Towards the introduction of environmentally friendlier refrigerants, CO 2 cycles have gained significant attention in cooling and air conditioning systems in recent years. In this context, a design procedure for an air finned-tube CO 2 gas cooler is developed. The analysis aims to evaluate the gas cooler design incorporated into a CO 2 air conditioning system for residential applications. Therefore, a simulation model of the gas cooler is developed and validated experimentally by comparing its overall heat transfer coefficient. Based on the model, the evaluation of different numbers of rows, lengths, and diameters of tubes, as well as different ambient temperatures, are conducted, identifying the most suitable design in terms of pressure losses and required heat exchange area for selected operational conditions.

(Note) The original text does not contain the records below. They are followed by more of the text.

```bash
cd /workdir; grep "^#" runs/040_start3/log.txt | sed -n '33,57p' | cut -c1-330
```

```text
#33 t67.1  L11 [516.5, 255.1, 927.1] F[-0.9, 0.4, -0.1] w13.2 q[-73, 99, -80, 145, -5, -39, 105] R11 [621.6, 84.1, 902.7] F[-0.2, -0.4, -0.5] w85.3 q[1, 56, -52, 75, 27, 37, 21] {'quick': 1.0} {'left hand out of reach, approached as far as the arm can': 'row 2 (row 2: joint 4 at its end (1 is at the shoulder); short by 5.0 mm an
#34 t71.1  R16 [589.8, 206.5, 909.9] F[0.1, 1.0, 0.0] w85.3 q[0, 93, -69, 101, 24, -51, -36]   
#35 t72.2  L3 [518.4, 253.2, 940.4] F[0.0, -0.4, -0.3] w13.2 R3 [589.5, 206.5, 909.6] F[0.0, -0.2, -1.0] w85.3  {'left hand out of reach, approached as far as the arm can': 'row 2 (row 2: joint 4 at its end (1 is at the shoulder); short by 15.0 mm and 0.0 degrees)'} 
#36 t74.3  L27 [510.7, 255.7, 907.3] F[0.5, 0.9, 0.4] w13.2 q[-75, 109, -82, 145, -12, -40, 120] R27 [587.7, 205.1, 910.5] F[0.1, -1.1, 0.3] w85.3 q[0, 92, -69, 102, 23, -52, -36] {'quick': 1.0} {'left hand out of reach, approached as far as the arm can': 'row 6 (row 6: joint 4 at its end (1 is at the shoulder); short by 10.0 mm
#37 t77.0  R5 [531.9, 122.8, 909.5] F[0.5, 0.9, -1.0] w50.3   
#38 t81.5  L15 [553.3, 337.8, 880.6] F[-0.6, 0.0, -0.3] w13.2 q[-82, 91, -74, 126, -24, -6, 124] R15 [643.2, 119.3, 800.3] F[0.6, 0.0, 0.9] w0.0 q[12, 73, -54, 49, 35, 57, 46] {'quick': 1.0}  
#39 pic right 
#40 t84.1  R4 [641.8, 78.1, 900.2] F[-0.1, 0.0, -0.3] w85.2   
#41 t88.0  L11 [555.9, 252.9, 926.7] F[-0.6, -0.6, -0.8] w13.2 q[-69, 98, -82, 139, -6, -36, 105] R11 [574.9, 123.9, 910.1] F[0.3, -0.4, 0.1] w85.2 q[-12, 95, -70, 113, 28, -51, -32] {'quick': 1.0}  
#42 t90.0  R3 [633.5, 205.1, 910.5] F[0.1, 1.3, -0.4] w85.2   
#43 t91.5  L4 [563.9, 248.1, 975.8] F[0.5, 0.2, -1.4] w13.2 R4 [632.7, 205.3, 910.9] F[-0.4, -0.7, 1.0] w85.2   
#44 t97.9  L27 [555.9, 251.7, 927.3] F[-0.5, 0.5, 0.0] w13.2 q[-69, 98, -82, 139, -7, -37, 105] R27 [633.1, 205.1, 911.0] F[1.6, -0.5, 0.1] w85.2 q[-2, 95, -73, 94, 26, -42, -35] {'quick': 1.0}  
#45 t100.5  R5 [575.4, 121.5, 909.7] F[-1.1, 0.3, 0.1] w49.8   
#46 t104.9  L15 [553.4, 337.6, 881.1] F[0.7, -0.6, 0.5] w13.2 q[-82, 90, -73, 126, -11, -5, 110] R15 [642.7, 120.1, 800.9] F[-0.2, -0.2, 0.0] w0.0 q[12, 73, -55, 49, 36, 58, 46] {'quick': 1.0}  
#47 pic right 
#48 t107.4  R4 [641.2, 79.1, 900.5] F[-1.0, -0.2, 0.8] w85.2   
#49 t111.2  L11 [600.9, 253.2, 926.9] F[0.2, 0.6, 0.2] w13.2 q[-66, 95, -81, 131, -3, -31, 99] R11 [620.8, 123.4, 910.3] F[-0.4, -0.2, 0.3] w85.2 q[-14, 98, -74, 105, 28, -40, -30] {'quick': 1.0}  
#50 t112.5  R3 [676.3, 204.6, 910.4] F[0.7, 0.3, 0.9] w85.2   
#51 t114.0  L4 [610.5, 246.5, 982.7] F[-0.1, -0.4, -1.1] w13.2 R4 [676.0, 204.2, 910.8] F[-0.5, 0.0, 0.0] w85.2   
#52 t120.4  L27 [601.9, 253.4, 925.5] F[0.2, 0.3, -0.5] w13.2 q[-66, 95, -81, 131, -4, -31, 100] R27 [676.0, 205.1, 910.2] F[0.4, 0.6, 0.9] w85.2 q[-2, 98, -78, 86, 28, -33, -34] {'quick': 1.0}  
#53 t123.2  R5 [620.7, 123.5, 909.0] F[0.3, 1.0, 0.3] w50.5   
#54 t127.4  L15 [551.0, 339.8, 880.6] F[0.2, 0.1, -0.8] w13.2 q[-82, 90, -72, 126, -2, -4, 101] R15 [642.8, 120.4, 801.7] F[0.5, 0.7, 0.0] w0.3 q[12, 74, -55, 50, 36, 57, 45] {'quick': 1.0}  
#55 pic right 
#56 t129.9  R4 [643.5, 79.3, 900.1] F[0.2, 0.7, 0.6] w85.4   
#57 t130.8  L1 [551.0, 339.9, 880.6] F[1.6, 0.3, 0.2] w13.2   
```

The comparison between the model and the experimental results showed a satisfactory convergence for fan frequencies from 50 to 80 Hz. The absolute average deviations of the overall heat transfer coefficient for fan frequencies from 60 to 80 Hz were approximately 10%. With respect to the gas cooler design, a compromise between the bundle area and the refrigerant pressure drop was necessary, resulting in a 2.11 m 2 bundle area and 0.23 bar refrigerant pressure drop. In addition, the analysis of the gas cooler’s performance in different ambient temperatures showed that the defined heat exchanger operates properly, compared to other potential gas cooler designs.

Suggested Citation

  • Charalampos Alexopoulos & Osama Aljolani & Florian Heberle & Tryfon C. Roumpedakis & Dieter Brüggemann & Sotirios Karellas, 2020. "Design Evaluation for a Finned-Tube CO 2 Gas Cooler in Residential Applications," Energies, MDPI, vol. 13(10), pages 1-17, May.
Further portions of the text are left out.